Frozen turd wars

December 10, 2009, By Terry Lynn Johnson, ARTICLE, News

‘Apollo’ was a tall, black husky in my yard of 18 sled dogs when we lived in Thunder Bay, Ont. He was dominant, and took his job of marking very seriously. He was the only dog I’ve known to pile his excrement into impressive towers so high they toppled over with a thud when kicked. Apollo would do this with great pleasure everywhere he could, and usually while I wasn’t looking. On top of his overturned dog dish, or on the back bumper of the truck. This unique display of possessiveness happened on a regular basis but I was always surprised by his flair for the dramatic. “What the… Apollo, how the heck?”

On one unfortunate occasion, he had marked the side of the trail with a steaming pile of doo. We were about to give a dogsled ride to my neighbour, Lisa, who sold Mary Kay cosmetics for a living. I was showing her how much fun this was and hitched up eight dogs for extra power. “Okay, keep your hands and feet inside the basket… all set? Ready guys? Let’s go!”

The start did not go well and we ended up dragging down the trail for 50 metres on our side before I could get everyone to stop. I could hear the muffled screaming of Lisa as we plowed snow. “Whoa! Whoa there Apollo!” I yelled while frantically hanging on and pushing down on the brake. We finally jerked to a halt and I ran to dig out my passenger.

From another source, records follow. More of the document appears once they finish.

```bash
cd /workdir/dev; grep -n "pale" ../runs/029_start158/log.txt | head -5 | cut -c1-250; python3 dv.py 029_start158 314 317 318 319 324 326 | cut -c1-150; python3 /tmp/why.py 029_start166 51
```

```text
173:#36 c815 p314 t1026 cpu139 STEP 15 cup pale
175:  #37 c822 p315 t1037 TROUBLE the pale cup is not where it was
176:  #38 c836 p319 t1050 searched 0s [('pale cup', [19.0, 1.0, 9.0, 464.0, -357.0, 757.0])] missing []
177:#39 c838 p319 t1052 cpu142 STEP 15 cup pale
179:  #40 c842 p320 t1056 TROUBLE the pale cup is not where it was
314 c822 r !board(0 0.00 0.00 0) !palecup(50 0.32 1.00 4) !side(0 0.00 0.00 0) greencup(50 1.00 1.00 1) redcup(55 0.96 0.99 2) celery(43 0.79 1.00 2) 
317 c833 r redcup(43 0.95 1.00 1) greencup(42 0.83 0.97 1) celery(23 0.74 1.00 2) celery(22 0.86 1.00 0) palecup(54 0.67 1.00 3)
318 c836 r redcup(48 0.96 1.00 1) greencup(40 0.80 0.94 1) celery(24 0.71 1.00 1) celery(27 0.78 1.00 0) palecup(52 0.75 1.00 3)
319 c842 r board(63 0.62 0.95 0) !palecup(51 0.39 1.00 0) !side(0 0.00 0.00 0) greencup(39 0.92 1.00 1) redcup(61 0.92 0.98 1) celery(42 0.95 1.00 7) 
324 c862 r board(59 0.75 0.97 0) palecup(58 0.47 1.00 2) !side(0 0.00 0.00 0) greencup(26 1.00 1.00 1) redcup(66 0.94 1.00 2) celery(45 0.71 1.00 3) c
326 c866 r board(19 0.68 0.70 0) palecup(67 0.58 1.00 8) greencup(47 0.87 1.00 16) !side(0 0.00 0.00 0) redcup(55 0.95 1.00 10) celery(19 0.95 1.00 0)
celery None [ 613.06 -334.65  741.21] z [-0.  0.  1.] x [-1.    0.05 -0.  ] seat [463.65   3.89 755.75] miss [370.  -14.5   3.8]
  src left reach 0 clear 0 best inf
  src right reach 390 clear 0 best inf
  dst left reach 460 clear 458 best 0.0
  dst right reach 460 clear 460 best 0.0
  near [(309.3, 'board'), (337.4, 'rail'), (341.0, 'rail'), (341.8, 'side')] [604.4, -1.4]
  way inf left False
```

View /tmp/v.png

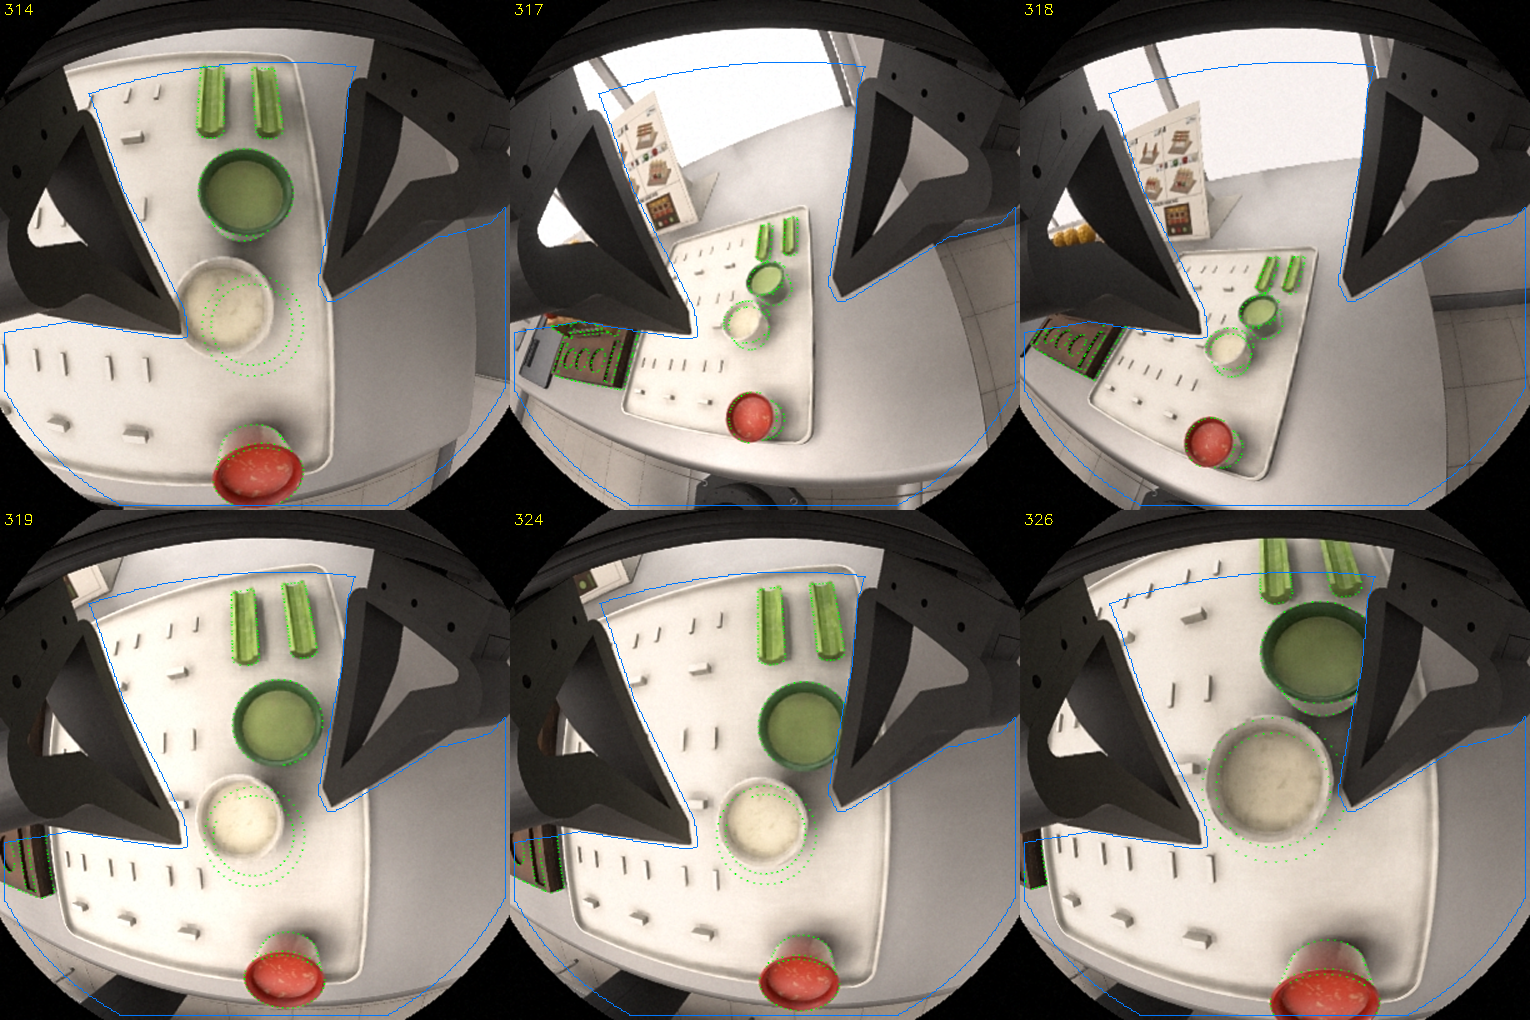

“Are you okay, Lisa?” I bent down to pick up the sled. “Oh, you’ve got some… in your hair there, um, it’s in your ear… You might want to… Let me brush this off your lap… Wow, that’s ripe, eh?” She never did come out with us again.

In the yard, Apollo would hang icy yellow curtains in the doorway of his doghouse. He also played a game on his overturned dog dish. He would erect a tower, then urinate on it. It would freeze into a standing ‘poopsicle.’ When I came along with my shovel, Apollo watched with a mischievous grin as frozen chips flew by my head while I tried to knock it off.

One day, I briefly forgot about Apollo’s twisted sense of humour. He caught me in an awkward moment – demonstrating to a grade six class how to harness a sled dog. I was using a polite little female named ‘Soho,’ but failed to notice she was tied to the truck next to Apollo. I had just put the harness over her head when everyone started to laugh. Suddenly, I felt warmth in my left mukluk. “Apollo!” I said. Too late. He had a captive audience and flashed me a look of true comic genius.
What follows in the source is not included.